Tous les détails que nous venons de donner sont tirés des pièces officielles qui se trouvent dans le vo lume que nous annonçons. Ils sont, par conséquent, authentiques et certains. Dans un autre article, nous raconterons l'enlèvement du Pape et son voyage à Savone, et nous parlerons de la Correspondance et des pièces intéressantes qu'elle renferme.

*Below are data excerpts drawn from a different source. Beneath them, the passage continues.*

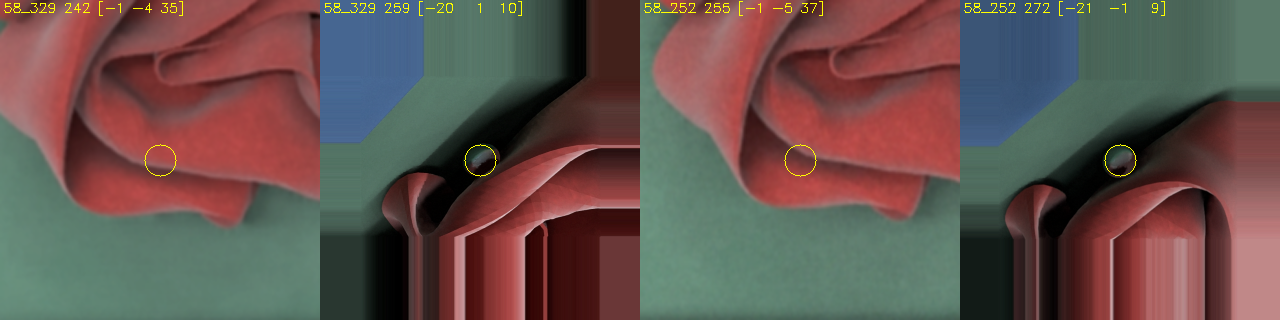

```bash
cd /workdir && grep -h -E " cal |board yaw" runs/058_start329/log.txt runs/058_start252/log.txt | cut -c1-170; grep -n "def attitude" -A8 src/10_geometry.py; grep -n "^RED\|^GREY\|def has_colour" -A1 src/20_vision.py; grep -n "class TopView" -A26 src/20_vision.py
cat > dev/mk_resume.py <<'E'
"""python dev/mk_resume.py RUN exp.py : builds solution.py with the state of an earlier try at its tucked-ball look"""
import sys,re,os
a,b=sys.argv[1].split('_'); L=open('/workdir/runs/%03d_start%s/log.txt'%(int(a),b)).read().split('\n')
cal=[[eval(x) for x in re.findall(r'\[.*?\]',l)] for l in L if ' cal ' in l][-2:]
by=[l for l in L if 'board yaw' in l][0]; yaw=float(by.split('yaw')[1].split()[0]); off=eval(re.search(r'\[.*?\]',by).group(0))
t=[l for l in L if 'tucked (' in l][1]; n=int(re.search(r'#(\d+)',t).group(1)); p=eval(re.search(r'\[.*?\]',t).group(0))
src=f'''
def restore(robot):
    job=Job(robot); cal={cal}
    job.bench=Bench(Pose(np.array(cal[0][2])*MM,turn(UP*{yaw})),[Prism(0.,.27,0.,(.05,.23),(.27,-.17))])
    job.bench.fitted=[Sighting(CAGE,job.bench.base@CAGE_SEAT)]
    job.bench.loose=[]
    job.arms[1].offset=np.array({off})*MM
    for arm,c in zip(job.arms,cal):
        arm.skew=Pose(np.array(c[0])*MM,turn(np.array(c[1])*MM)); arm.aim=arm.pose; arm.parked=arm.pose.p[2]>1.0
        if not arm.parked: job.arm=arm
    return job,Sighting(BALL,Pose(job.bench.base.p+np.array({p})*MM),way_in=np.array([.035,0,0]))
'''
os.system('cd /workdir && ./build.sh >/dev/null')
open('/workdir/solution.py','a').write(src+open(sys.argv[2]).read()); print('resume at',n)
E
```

NOUVELLES ECCLÉSIASTIQUES.

Le 31 mars, jour de l'arrivée du souverain Pontife à Bologne, le roi de Naples, qui se trouvoit dans cette ville, alla faire visite à S. S., qui la lui rendit quelques instans

après. Le 4 avril, le prince adressa au saint Père la lettre suivante :

« Très-saint Père, je me suis réjoui, avec tous les fidèles, du retour de V. S. en Italie, et j'ai ordonné des prières publiques dans toutes les églises de mon royaume, ainsi que dans toutes celles des pays occupés par mon armée, pour en rendre grâces au Très-Haut.

» Mon désir est de voir bientôt le chef de l'Eglise reprendre, dans la capitale de la chrétienté, et ses honneurs, et l'exercice d'un pouvoir si nécessaire au bonheur du monde.

>> Le sort des armes m'ayant rendu maître des Etats que vous possédiez lorsque vous fûtes forcé de quitter Rome, je ne balance pas à les remettre sous votre autorité, renonçant en votre faveur à tous mes droits de conquête sur ces pays.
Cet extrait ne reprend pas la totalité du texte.